Met twee bewegingen die doen denken aan andere seizoenen ondanks het moderne kapitalisme, herstelt Donald Trump de staatscontrole over de Amerikaanse economie en de wereldwijde concurrentie. De “goudaandelen” van de Amerikaanse staat in Amerikaans staal en de gedeeltelijke nationalisatie van het Intel Semiconductor Company vormen een nieuwe strategie waar industrie en technologie worden beschouwd als “nationale veiligheid”.
De beslissing van het Witte Huis om in te grijpen in het lot van Amerikaanse staal, waardoor de acquisitie door een Japanse groep wordt voorkomen en uiteindelijk leidt tot staatscontrole, onthult Trump’s intentie om het Amerikaanse industriële “hart” te beschermen.

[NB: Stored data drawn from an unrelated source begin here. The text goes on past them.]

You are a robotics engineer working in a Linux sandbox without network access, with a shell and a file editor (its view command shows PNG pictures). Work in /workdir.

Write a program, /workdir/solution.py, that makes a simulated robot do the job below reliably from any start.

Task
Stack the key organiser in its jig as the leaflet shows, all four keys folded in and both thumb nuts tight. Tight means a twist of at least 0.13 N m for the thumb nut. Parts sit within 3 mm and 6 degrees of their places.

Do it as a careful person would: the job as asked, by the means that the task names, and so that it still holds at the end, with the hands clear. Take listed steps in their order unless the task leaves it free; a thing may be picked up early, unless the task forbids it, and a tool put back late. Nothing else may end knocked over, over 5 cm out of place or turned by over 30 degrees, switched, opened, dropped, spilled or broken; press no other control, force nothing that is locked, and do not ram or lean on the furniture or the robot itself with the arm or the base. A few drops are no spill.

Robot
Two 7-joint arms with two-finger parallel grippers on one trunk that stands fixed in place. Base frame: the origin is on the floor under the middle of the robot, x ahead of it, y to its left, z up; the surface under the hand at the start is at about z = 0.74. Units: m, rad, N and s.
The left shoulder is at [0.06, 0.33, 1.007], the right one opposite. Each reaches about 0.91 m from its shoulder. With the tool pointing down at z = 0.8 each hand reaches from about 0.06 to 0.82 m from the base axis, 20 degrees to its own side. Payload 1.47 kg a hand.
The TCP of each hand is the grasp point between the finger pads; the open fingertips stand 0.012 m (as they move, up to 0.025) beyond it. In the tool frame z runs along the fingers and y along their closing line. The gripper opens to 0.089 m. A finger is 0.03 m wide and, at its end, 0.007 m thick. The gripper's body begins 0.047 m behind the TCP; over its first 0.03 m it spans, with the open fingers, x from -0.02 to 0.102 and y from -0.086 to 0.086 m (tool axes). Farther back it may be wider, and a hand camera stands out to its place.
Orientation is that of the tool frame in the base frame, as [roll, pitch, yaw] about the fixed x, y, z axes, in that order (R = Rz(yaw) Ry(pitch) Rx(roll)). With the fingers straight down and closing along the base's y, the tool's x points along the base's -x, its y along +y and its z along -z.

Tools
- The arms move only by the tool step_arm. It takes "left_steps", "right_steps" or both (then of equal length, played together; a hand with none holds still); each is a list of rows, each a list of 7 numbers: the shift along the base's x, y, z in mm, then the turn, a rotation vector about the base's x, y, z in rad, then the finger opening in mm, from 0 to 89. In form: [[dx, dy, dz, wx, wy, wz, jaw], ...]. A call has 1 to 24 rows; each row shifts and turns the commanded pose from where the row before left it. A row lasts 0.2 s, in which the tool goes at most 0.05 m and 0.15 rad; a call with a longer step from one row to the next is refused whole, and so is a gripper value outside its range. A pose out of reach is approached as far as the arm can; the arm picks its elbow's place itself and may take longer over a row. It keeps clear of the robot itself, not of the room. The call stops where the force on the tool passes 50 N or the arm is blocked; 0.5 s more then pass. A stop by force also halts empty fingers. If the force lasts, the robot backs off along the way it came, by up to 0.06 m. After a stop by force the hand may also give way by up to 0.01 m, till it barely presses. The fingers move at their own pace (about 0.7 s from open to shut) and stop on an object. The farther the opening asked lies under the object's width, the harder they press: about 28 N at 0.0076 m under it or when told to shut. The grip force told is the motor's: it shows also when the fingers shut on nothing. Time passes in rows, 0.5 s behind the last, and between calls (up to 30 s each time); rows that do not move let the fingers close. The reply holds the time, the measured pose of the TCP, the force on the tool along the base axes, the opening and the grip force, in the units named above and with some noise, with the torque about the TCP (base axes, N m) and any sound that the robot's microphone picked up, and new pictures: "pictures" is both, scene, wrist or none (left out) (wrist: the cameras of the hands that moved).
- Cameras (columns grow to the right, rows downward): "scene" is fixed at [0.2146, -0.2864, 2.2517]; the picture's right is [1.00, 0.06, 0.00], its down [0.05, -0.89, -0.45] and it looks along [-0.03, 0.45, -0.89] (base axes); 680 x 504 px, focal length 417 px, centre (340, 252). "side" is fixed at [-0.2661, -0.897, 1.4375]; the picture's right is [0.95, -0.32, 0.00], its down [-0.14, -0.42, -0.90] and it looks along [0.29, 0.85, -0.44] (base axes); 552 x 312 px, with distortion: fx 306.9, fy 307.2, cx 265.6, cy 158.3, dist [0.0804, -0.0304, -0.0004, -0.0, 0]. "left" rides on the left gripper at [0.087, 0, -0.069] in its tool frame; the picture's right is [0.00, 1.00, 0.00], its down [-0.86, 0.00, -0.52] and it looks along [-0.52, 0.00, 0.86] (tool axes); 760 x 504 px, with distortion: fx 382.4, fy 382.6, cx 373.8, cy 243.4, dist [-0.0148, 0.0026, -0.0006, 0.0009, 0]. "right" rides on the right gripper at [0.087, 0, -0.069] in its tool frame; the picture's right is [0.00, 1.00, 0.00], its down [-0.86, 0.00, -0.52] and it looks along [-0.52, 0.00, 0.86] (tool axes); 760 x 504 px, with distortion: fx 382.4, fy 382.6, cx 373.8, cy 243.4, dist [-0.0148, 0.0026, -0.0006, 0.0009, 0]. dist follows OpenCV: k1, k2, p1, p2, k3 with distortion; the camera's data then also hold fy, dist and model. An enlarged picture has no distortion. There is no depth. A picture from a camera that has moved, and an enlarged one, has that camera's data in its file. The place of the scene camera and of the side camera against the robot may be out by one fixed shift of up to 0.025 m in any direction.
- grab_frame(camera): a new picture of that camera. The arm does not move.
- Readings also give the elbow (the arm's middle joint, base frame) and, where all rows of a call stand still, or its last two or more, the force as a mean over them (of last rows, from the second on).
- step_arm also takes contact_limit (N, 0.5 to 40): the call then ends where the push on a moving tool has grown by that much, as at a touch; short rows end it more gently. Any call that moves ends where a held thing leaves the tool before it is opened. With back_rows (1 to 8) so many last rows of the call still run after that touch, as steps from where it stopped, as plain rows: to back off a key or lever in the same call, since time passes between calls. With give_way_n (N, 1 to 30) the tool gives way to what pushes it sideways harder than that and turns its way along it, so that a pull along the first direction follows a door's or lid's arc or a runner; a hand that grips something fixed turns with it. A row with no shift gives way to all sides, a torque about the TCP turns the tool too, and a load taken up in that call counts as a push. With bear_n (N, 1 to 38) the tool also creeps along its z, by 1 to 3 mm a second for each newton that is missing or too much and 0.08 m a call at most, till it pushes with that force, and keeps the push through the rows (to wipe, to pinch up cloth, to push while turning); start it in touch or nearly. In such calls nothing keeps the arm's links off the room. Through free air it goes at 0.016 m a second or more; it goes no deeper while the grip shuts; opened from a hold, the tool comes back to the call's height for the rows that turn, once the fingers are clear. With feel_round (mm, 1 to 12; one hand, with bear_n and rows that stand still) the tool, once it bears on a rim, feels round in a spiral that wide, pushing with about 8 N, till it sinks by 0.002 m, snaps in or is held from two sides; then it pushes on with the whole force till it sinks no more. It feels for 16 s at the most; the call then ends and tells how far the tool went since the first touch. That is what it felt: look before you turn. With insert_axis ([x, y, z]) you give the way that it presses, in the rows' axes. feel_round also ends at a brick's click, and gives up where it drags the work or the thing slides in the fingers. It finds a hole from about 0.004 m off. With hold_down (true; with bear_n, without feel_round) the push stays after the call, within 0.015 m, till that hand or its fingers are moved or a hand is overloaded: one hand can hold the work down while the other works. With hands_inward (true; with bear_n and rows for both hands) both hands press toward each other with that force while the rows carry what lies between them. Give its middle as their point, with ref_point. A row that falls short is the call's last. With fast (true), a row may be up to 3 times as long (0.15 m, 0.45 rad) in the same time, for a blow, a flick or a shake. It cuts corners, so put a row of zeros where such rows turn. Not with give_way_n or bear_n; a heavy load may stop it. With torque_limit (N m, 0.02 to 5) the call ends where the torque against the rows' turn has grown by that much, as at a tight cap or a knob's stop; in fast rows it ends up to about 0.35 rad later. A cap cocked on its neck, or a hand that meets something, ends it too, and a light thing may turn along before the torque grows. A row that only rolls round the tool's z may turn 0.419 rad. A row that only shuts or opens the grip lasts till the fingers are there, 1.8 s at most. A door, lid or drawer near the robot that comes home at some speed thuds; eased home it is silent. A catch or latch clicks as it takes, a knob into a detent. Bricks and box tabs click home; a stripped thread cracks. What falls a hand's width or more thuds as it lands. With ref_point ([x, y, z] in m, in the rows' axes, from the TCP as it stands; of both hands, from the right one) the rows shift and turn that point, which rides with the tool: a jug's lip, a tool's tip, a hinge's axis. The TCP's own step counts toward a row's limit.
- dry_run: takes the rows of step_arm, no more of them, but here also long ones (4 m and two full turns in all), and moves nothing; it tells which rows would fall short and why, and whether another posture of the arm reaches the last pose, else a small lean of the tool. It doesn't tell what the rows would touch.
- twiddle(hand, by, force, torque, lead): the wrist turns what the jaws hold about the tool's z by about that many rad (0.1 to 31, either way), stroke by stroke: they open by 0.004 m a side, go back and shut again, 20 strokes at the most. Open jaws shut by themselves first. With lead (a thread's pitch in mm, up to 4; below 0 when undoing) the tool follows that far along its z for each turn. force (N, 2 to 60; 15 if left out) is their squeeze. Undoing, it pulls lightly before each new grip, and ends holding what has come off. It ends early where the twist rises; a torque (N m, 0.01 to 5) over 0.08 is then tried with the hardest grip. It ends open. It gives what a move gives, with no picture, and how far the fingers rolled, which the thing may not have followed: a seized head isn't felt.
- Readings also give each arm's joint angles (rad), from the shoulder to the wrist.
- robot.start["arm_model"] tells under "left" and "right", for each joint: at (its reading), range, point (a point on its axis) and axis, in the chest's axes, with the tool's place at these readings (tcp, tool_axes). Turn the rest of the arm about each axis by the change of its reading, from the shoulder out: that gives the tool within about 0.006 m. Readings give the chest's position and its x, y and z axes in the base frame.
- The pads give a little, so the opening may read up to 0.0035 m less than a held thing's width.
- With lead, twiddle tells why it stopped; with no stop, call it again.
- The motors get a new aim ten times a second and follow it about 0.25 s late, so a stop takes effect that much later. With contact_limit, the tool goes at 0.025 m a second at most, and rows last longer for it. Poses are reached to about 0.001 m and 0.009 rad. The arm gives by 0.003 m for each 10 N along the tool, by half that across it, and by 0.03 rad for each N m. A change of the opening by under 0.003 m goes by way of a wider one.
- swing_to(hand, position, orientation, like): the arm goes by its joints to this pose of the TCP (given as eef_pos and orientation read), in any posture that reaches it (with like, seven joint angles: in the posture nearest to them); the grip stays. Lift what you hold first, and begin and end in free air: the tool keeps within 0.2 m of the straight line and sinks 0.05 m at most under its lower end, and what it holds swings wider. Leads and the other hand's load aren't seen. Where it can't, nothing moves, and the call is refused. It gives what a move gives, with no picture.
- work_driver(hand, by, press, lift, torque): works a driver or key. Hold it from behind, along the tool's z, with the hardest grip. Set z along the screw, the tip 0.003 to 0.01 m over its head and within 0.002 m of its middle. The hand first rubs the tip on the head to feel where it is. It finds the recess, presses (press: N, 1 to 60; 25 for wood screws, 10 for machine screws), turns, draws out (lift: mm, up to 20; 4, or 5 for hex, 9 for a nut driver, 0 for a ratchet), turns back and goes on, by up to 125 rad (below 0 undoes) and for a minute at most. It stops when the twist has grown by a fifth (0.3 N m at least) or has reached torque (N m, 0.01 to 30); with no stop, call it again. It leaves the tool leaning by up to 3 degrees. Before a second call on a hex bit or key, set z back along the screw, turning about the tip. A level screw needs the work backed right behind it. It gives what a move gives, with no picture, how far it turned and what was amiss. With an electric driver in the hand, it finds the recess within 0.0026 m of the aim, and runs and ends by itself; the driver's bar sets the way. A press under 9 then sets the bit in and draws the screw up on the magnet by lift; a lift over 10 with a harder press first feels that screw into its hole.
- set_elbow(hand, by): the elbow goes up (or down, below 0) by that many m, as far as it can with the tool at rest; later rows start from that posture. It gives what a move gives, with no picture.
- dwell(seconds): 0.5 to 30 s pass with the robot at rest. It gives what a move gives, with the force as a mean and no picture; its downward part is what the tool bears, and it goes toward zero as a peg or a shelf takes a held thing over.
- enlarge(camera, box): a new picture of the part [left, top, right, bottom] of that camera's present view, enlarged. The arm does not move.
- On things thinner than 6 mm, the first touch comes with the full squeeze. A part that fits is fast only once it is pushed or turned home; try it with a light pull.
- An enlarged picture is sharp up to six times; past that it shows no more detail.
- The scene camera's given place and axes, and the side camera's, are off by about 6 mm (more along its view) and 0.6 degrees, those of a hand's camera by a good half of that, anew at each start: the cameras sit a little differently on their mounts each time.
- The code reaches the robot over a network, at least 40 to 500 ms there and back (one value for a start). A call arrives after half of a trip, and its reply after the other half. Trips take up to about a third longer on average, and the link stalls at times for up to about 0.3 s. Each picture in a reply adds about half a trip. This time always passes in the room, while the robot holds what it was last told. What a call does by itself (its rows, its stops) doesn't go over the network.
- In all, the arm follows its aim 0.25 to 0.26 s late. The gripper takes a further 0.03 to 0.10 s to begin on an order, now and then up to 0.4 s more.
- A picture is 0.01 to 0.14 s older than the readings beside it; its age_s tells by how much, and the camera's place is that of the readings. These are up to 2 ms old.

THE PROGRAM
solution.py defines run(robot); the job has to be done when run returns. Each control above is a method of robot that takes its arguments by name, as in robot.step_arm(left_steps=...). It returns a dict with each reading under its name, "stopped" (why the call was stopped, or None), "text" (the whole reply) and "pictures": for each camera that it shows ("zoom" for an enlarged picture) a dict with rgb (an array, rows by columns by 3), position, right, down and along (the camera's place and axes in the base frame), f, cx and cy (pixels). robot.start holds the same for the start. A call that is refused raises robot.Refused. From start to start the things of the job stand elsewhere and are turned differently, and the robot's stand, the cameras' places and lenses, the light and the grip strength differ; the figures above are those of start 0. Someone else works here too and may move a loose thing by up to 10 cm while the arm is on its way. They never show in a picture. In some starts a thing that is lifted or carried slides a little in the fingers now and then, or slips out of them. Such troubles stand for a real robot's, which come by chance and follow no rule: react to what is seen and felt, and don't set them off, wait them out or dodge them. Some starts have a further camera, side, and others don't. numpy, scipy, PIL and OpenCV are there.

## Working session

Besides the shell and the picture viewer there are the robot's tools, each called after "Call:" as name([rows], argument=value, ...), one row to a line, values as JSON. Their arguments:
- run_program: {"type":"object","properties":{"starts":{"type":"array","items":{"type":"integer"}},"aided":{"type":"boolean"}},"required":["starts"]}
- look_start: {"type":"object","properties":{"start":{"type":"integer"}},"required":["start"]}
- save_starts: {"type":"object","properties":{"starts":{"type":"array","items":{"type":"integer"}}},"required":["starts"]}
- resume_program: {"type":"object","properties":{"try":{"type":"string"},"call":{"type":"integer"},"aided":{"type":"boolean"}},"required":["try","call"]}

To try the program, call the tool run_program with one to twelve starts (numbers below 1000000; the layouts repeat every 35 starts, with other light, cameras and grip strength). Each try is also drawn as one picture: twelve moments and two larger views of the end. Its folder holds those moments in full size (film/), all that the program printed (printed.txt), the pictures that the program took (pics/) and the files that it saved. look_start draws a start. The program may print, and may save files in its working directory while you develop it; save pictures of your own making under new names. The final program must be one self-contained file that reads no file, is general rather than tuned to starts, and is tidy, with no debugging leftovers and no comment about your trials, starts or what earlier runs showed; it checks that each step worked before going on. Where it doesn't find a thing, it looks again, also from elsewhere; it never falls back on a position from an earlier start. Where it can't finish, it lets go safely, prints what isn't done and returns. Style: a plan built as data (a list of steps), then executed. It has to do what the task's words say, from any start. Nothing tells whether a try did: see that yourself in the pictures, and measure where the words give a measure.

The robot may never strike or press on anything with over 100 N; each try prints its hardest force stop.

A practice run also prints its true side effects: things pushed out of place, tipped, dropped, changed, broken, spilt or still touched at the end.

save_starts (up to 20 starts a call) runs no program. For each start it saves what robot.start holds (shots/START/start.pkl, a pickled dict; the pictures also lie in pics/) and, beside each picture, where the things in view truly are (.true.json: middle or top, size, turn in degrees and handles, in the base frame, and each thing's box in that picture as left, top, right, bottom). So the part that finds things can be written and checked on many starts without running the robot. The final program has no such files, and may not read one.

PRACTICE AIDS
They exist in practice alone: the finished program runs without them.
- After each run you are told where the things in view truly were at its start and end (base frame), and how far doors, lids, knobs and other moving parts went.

Het Cato Institute spreekt over de facto nationalisatie, aangezien de “gouden aandelen” interventie mogelijk maken op niveaus en investeringslocaties, bedrijfsbeheer, arbeidskrachten, salarissen, benodigdheden, prijzen, prijsstelling en het oplossen van geschillen over de derde partij. Als gevolg hiervan moet US Steel de toestemming van de Amerikaanse staat ontvangen voor alle belangrijke beslissingen.
Steelworks is niet langer de kolos die het in de 20e eeuw was, maar het symboliseert nog steeds de Amerikaanse kracht en wordt beschouwd als een kritiek gebied voor verdediging en infrastructuur. Deze nationalisatie, vergezeld van subsidies en wederopbouwprogramma’s, werd door Trump gepresenteerd als een “overwinning van de arbeiders” en kwam om een wond van decennia van de -industrialisering te sluiten.
Als US Steel een zware industrie vertegenwoordigt, is Intel de toekomst van technologie. Nu China versnelt in de productie van geavanceerde chips en Taiwan als een geopolitiek risico, oordeelde Washington dat autonomie in de halfgeleiderindustrie een kwestie van nationale veiligheid is. De acquisitie van een staatsaandeel in Intel, gecombineerd met dappere subsidies via de Chips Act, toont aan dat Trump niet volstaat met eenvoudige marktondersteuning: hij kiest voor directe betrokkenheid.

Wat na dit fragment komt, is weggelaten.